The second parameter, p2, determines the elevation angle (Figure 5, second column). p2 is 0.5 on average, and thus elevation angle is zero on average, when the neighbor is on the same XY plane as the focal (Figure 5, second column, second row). When the neighbor is above, the focal agent tends to choose a negative elevation when the neighbor is close (Figure 5, second column, blue), and a positive elevation if it is far (red). The opposite happens when the neighbor is below: the focal agent tends to choose a positive elevation when the neighbor is close, and a negative elevation if it is far (Figure 5, second column, third row).

The third parameter, p3, determines the active speed change (Figure 5, third column). The active speed change is small, except if the neighbor is in a localized area close and behind the focal.

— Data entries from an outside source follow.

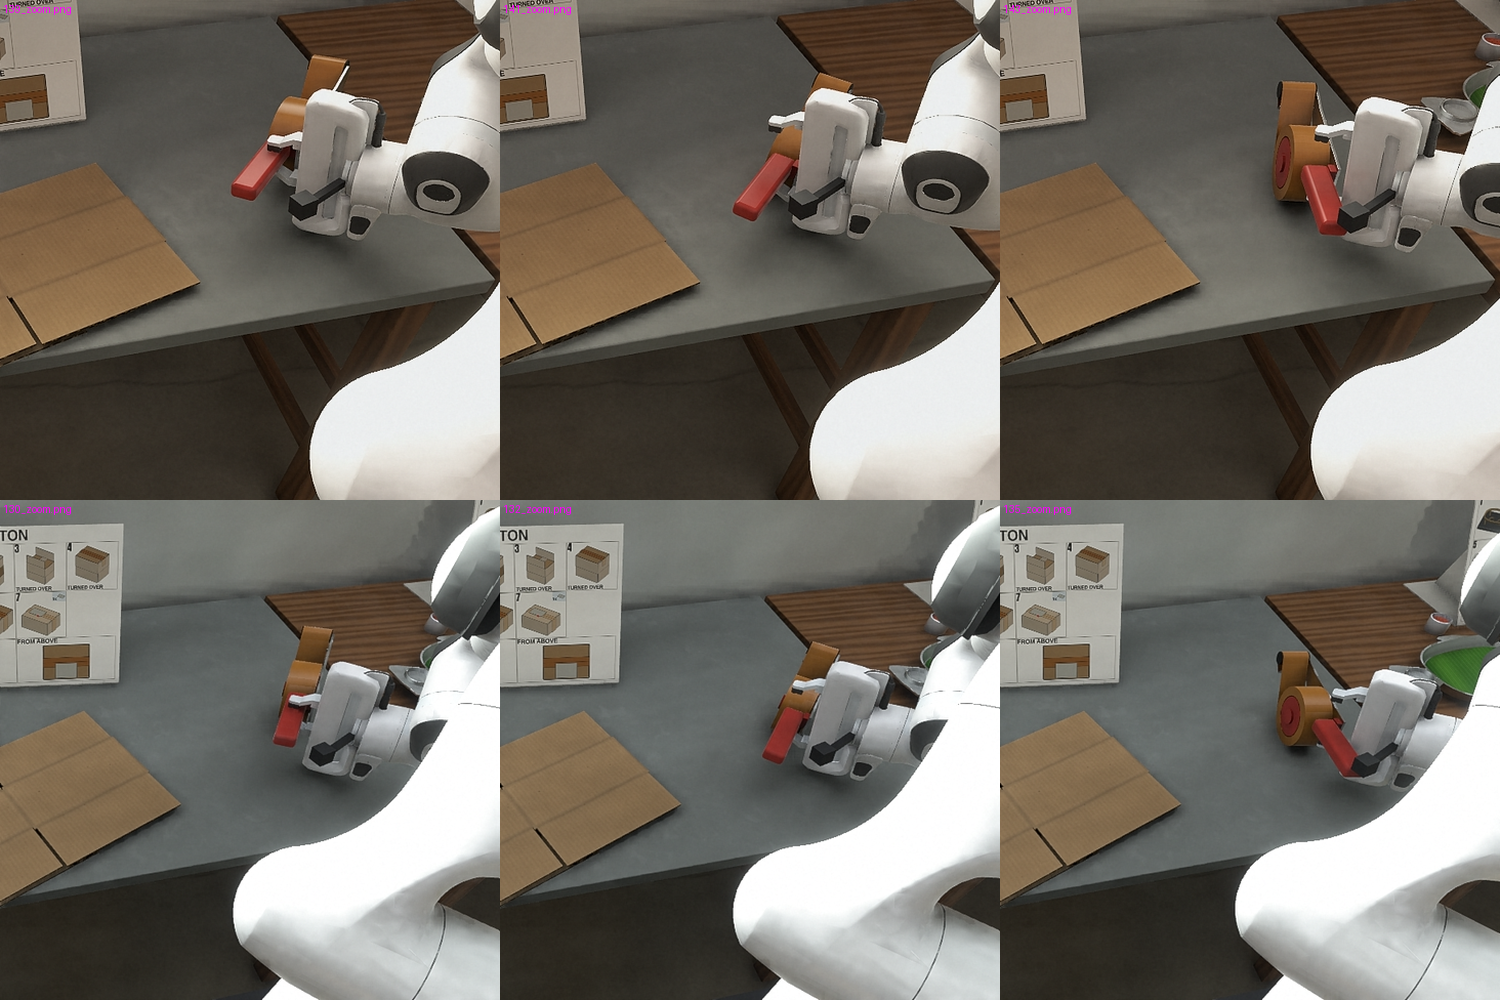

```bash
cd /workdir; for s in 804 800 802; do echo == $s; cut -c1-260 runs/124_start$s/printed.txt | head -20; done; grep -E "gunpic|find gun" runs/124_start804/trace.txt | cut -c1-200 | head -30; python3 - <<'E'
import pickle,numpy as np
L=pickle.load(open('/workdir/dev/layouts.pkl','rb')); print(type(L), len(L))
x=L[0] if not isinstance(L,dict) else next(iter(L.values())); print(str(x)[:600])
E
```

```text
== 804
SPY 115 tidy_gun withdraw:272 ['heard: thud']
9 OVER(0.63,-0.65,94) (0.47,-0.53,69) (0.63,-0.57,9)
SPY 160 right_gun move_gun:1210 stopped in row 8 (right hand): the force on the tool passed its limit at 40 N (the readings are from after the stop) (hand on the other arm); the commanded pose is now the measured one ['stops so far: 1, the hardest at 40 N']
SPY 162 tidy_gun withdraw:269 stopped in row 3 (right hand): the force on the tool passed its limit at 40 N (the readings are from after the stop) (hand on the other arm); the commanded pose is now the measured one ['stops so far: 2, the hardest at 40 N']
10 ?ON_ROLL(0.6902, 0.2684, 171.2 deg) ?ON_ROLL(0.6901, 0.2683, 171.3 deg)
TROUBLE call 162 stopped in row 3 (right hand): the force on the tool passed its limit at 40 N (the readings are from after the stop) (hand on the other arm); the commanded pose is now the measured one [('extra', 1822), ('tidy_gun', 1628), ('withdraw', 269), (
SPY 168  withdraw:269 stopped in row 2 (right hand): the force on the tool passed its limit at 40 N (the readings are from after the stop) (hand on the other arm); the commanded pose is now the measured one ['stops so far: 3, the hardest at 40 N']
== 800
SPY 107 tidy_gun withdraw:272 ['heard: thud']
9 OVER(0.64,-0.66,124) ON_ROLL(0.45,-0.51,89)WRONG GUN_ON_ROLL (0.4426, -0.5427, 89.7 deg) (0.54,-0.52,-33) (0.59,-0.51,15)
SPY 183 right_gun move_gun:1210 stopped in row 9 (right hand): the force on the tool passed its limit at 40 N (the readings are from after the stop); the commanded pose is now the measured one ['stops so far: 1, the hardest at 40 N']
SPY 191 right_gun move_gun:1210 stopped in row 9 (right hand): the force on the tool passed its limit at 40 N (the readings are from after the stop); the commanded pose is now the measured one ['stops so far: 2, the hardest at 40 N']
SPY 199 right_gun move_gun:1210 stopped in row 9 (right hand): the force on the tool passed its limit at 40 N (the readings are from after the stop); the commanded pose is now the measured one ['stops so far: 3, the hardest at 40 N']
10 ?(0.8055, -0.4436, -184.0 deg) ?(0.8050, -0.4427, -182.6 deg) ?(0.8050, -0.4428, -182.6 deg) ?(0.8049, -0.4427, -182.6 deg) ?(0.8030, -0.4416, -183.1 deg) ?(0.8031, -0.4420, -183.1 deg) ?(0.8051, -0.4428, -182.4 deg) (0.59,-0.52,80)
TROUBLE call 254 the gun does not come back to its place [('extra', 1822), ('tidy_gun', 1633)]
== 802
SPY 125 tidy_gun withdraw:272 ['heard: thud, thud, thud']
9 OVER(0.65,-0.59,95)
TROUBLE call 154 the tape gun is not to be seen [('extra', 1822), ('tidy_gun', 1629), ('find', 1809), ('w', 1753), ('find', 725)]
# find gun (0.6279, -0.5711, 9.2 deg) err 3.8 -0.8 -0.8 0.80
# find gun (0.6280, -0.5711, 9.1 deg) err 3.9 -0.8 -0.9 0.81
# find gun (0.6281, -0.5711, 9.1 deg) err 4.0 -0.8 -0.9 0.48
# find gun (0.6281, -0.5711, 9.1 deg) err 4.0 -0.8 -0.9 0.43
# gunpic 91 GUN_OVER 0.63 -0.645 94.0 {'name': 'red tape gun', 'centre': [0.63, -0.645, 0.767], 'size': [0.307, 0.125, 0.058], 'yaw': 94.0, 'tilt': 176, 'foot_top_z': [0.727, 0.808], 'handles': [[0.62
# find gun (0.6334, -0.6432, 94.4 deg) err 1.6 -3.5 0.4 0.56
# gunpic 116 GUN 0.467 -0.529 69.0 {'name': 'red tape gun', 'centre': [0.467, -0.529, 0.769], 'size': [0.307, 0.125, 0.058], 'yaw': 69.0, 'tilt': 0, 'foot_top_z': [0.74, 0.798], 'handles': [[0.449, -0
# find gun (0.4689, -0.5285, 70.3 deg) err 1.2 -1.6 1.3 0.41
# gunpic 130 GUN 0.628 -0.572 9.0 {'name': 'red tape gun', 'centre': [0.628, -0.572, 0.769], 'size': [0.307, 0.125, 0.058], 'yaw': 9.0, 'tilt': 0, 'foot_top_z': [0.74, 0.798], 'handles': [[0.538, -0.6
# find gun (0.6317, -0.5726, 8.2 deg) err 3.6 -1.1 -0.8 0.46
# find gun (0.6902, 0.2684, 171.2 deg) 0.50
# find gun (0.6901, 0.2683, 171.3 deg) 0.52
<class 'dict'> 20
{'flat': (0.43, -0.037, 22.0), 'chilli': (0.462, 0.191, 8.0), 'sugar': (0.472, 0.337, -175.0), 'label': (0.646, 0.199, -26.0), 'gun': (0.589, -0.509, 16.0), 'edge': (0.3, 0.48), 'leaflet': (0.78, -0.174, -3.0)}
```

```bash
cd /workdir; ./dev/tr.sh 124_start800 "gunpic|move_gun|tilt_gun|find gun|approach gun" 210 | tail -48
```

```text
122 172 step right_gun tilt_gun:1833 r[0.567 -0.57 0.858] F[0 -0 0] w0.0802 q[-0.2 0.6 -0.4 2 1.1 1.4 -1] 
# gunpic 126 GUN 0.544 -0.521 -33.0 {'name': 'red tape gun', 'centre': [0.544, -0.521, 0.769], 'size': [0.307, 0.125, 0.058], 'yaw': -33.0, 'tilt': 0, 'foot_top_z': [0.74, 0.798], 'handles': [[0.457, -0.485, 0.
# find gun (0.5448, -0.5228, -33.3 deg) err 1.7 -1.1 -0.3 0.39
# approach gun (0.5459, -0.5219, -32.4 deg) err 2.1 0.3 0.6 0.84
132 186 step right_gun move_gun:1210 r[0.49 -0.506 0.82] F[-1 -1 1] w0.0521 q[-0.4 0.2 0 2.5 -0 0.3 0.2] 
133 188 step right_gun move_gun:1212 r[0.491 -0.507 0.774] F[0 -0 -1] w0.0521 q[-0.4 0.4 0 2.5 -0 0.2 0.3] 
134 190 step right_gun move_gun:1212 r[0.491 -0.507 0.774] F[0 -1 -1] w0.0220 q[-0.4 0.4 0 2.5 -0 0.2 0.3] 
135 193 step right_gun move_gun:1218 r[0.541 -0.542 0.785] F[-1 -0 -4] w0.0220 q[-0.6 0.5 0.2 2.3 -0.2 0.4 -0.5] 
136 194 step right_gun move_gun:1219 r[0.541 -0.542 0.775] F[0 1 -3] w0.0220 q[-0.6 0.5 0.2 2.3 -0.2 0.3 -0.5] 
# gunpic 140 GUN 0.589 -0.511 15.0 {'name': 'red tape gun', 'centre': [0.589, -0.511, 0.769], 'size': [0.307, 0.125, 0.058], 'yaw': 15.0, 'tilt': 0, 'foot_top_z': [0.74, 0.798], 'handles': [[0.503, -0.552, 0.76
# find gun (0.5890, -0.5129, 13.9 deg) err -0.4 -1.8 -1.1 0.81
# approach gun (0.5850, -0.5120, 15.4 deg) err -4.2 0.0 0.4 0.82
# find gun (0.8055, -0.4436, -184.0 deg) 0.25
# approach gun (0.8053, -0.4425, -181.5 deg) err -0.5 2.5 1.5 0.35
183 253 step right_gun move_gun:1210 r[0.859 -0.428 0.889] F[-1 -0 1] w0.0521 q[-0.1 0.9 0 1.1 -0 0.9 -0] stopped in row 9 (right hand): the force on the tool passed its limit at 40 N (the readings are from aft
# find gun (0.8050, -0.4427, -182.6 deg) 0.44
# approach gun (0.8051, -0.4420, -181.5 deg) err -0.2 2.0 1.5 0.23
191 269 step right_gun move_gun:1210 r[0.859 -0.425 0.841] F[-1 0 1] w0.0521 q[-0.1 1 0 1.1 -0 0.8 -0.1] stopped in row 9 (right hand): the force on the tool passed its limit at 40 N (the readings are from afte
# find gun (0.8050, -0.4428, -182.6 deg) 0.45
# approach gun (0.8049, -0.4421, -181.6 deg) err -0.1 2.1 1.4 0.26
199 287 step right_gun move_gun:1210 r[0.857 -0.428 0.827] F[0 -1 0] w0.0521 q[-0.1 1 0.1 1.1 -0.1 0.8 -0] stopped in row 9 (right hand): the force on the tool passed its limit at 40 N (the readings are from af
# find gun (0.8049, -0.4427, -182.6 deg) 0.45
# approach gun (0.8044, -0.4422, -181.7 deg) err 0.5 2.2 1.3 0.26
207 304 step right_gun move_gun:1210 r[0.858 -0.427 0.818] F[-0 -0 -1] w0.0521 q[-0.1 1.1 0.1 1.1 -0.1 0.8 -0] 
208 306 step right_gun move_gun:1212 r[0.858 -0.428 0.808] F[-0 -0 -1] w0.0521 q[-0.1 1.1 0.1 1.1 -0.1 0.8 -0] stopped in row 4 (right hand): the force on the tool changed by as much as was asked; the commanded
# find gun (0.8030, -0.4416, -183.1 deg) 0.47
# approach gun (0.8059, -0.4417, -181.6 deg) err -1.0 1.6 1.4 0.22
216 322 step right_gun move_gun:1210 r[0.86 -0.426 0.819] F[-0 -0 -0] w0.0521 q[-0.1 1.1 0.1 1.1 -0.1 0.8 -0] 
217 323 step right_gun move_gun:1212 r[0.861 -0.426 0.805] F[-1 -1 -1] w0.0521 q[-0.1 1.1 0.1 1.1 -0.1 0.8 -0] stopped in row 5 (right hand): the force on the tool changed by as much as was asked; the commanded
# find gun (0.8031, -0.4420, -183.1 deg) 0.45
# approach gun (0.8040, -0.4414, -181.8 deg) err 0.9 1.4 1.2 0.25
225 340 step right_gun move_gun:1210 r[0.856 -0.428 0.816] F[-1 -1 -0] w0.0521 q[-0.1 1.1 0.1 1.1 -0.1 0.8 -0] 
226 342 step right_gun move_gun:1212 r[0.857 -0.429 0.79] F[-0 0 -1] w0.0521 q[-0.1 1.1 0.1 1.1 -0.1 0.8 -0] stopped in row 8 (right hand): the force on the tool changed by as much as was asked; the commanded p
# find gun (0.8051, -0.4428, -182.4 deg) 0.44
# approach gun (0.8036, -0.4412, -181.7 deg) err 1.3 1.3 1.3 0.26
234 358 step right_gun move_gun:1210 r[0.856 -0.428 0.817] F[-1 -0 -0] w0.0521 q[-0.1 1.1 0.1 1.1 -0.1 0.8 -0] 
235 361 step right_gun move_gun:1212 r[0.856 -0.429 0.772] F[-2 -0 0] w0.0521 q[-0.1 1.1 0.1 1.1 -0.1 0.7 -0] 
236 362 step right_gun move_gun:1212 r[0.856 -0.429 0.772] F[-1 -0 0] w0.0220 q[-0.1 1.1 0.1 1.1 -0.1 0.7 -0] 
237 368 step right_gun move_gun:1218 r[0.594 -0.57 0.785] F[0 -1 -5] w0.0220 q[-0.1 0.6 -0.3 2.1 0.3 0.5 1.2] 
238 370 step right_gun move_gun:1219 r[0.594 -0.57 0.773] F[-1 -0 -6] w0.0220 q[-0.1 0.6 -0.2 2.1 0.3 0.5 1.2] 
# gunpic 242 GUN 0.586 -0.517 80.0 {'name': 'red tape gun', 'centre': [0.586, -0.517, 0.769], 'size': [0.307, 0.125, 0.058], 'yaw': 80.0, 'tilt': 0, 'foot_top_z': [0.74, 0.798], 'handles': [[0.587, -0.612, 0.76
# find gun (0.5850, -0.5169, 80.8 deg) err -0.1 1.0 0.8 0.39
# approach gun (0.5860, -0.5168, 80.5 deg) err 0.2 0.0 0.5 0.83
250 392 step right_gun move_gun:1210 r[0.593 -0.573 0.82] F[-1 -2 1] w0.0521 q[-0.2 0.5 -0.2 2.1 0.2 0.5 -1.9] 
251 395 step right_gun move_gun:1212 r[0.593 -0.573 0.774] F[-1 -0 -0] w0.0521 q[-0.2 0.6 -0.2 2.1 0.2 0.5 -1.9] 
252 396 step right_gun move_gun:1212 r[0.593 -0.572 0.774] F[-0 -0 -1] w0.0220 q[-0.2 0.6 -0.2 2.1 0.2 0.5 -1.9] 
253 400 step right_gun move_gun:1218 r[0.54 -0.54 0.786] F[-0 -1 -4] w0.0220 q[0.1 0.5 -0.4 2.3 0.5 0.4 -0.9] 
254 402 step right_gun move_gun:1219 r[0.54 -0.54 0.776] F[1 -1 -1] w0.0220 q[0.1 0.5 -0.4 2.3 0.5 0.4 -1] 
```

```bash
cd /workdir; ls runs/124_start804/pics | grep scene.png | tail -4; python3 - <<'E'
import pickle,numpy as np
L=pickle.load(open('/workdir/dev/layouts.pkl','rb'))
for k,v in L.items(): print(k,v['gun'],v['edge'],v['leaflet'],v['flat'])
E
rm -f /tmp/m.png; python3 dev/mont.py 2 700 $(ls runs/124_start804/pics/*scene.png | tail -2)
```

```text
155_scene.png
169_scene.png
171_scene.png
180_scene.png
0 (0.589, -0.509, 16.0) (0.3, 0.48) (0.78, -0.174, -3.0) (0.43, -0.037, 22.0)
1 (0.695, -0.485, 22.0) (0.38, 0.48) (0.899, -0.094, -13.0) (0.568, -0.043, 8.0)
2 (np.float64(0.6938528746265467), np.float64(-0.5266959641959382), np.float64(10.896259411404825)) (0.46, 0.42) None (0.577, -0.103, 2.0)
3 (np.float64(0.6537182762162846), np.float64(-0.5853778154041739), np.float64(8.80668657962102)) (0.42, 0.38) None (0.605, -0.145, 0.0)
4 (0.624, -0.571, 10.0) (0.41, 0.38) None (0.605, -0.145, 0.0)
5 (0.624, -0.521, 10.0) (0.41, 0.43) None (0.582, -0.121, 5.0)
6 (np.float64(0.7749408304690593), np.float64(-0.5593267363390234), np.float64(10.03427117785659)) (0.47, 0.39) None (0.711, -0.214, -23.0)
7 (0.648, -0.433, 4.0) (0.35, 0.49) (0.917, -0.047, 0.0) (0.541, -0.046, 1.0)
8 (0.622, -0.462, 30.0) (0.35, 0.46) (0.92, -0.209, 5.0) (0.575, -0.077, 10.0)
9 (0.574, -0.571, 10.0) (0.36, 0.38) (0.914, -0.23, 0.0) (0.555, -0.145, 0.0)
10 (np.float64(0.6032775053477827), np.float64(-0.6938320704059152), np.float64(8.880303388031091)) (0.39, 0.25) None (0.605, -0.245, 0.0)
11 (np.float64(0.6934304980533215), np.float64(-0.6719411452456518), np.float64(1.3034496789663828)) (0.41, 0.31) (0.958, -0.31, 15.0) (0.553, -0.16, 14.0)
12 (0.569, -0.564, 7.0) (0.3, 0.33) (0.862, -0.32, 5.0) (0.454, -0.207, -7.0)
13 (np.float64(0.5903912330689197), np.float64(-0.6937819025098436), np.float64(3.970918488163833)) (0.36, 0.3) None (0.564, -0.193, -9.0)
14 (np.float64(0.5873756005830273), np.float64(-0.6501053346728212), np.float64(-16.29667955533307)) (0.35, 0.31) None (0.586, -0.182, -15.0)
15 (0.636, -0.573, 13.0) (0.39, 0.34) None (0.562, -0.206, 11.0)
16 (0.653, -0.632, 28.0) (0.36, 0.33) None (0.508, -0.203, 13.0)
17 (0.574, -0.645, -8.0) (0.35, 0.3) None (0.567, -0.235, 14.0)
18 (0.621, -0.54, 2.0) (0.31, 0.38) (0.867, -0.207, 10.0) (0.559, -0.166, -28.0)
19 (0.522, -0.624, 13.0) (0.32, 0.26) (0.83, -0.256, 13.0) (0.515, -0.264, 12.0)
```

The aggregation module outputs a single positive output, determining the weight of each neighbor in the final aggregation. In the rotating ball policy, the neighbors that are weighted the most in the aggregation are the ones closer than 1 BL from the focal (Figure 5, third column). Neighbors located in a wide area behind the focal, but not exactly behind it, are assigned a moderate weight.

Note that the aggregation module is not constrained to produce a local spatial integration, since the network has access to every neighboring fish. However, we can observe how an aggregation module like the one shown for the rotating ball (Figure 5, third column) would preferably select a subset of closest neighbors—i.e., integration is local in space. This is also true for the other configurations: for each desired collective configuration we could always find policies with local integration (e.g., Figures S2–S4).

3.2. Description of Policy Differences Between Configurations

In the previous section, we described the policy we found to best generate a rotating ball. The policies we found that generate the other three configurations have many similarities and some consistent differences, Figure 6. In this section, we will highlight these differences.


Figure 6. Policies producing different configurations. Each column corresponds to one of the four desired configurations. Each panel is the equivalent of the middle row in Figure 5, except in the case of the elevation (second column), that is equivalent to the panel in the top row. For each configuration, the speed of the focal and neighbor has been fixed to the configuration median: 0.42, 0.32, 0.75, and 1.54 BL/s, respectively.

The policy generating a tornado has an attraction-repulsion pattern somewhere in between the rotating ball and the full core milling (Figure 6, first row). The major feature that distinguishes this policy from the others is a strong repulsion along the z-axis, i.e., the area of the plot where the focal fish changes elevation to move away from the neighbor is larger (Figure 6, second column, second row, blue area). This was expected, as to form the tornado the agents need to spread along the z-axis much more than they do in the other configurations.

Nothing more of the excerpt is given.